Zapytano mnie dziś
czy często czuję się nieszczęśliwa. Nie nie często. To tylko jakiś kobiecy smutek wypływający z dziury zwanej duszą.
Gdzieś tam w środku, coś mam czasem tak strasznie puste....ale nie za często.
Kobieta
to bardzo dziurawe stworzenie. Nie dość, że natura nas tak
obdarzyła to jeszcze coś w jej wnętrzu jest dziurawe i jakoś
czasem tak te smutki uchodzą. Niektórzy powiadają, że baby szukają
dziury w całym. Ja się nie pytam po co, bo wiem że po to, żeby tę dziurę
załatać oczywiście, przecież nie po to żeby ją drążyć. A dodać trzeba, że nie ma dziury, której kobieta by nie potrafiła
załatać. Ostatnio, jakby tych dziur było mało, to wydarłam sobie
jeszcze dodatkowe dwie w kolanach! No nie tylko w pończoszkach, ale i
kolanach i to na stałe się wydaje. Tak sobie wdzięcznie schodziłam
po drewnianych, wychapanych, krętych schodach z pracy i tak byłam
zajęta dłubaniem w telefonie, że stało się to co miało się
stać. Poleciałam ja z trzech ostatnich schodków prosto na kolanka,
wyciągając w górę obie ręce, bo przecież telefon trzeba było
ratować przed upadkiem i torbę z laptopem. Wyglądałam jak piłkarz
tuż po strzeleniu gola, rzucający się na boiskowy trawnik by
przejechać się triumfalnie na kolankach. Ja niestety minę miałam
przegrańca, a nie zwycięzcy. Koleżanka z boku wyła zgięta w pół
ze śmiechu, a zza zakrętu wypadł najpierw przestraszony brzuch, a za nim jego
właściciel - pan cieć tak zwany, który chciał mi pomóc wstać, ale
schylenie się do mnie groziło u niego wylewem. Szybko zerwałam się
na powyginane nogi i udawałam że nic się nie stało. Niestety moje
pończochy zdradzały jednak, że jest wręcz przeciwnie. Puściły nie
oczka porozumiewawcze do wchodzących ludzi, ale oka! Oka tak wielkie, że wyłaziły przez nie całe kolana i z nich wyciekała piękna
purpurowa krew. Jako kobieta zwykła mam przecież zapasowe w
torebce. Pogazowałam na górę do biura i przebrałam się szybko w
łazience. Kolana krwawiły jak zarzynana kaczka. Ciekło mi przez
pończochy. Plastra nie było, więc wsadziłam sobie chusteczki
higieniczne pod pończochy. Jakoś do domu musiałam pojechać.

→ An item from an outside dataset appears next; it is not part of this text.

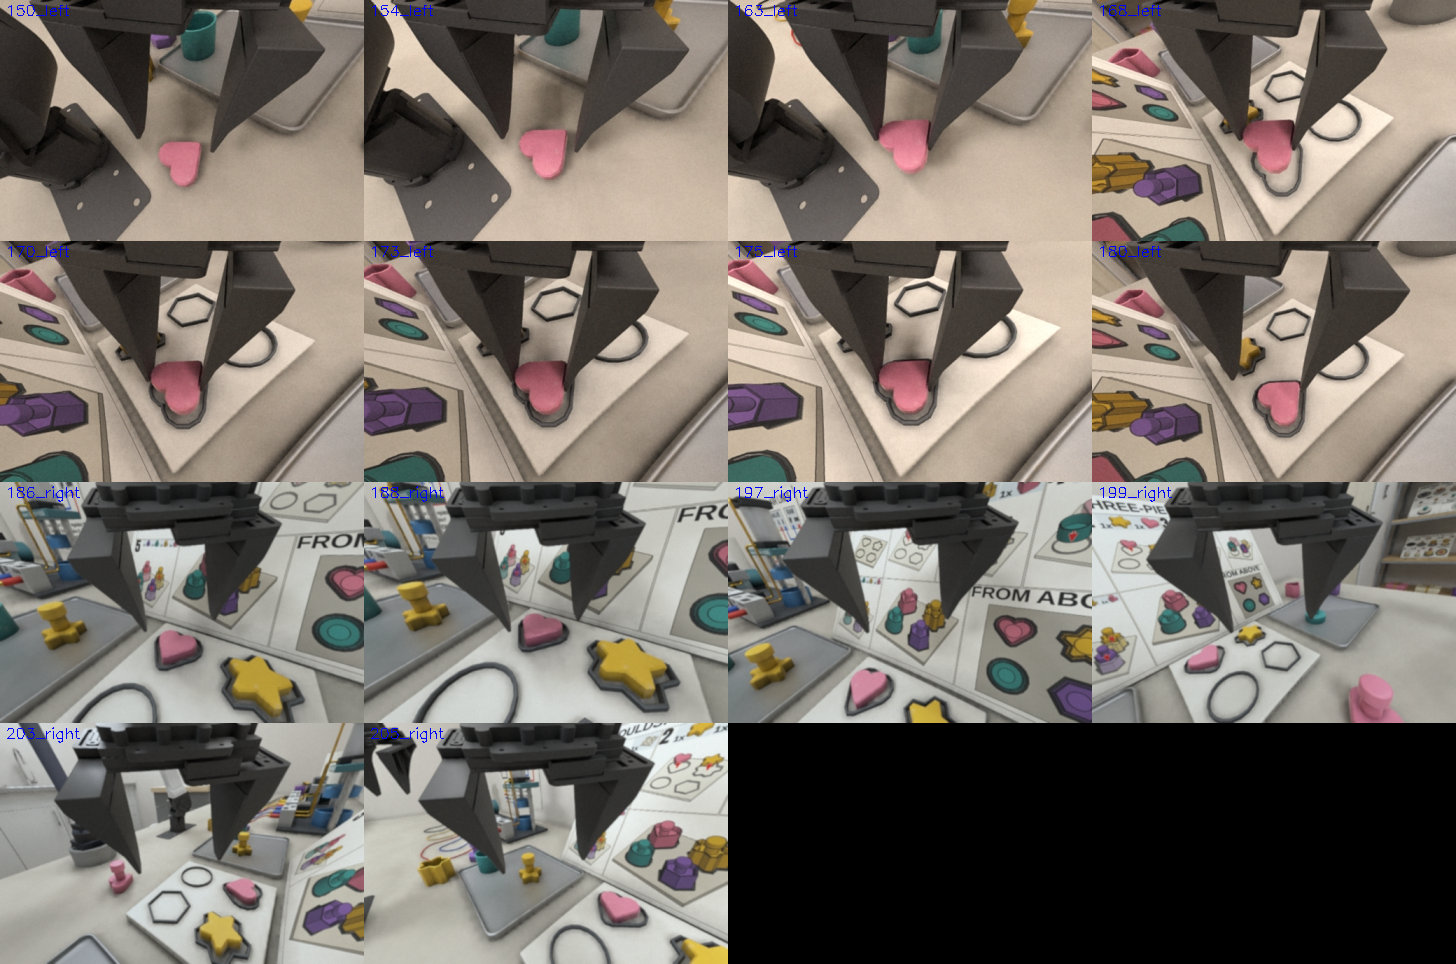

Ludzie się troszkę patrzyli, bo taka ładna pani na obcasikach, a
tak brzydko chodzi z takimi "pęcinami", bo inaczej tego nazwać nie
można. Dziś zostały dziury w kolanach, już prawie zabliźnione, a
po pończochach wspomnienie. A taki miały ładny kolor. No więc ja
dalej i dziurach i tych cieknących. To, że coś z nas upływa raz na parę tygodni to pikuś. Ja teraz o poważniejszych wyciekach.
Chciałam bardzo mocno i wyraźnie zaznaczyć, że kobieta ma też
wycieki z zadowolenia lub chęci w dziedzinie erotycznej. Panowie
dramatyzują, że po nich widać, że im namiot ,że im drga... A ja
chcę powiedzieć, że niech sobie nie myślą, że kobiecie jest lekko
gdy się podnieci. A przykro mi uświadamiać wielu, że kobieta
potrafi się podkręcić poza łóżkiem i poza nawet aktem
seksualnym. Czyli może jej się to zdarzyć wszędzie i o każdej
porze, a nawet o kilku rożnych porach dnia lub nocy. Czym to się
objawia? Mokrymi majtkami. Sposób na to może być bardzo prosty,
czyli noszenie podpaski przyklejonej do krocza zawsze i wszędzie,
lub też zmiana majtek osiem razy dziennie. Zarówno jedna jak i
druga forma jest uciążliwa. No ja nie wiem czego tu zazdrościć
kobietom? Że im nie staje w formie widocznej? Ale jesteśmy w
niewygodnej sytuacji, bo nawet jak ochłoniemy to wciąż nam się
majtki kleją niestety i zapach rozsiewamy zwany kopuliną (kobiece feromony) , zupełnie niechcący.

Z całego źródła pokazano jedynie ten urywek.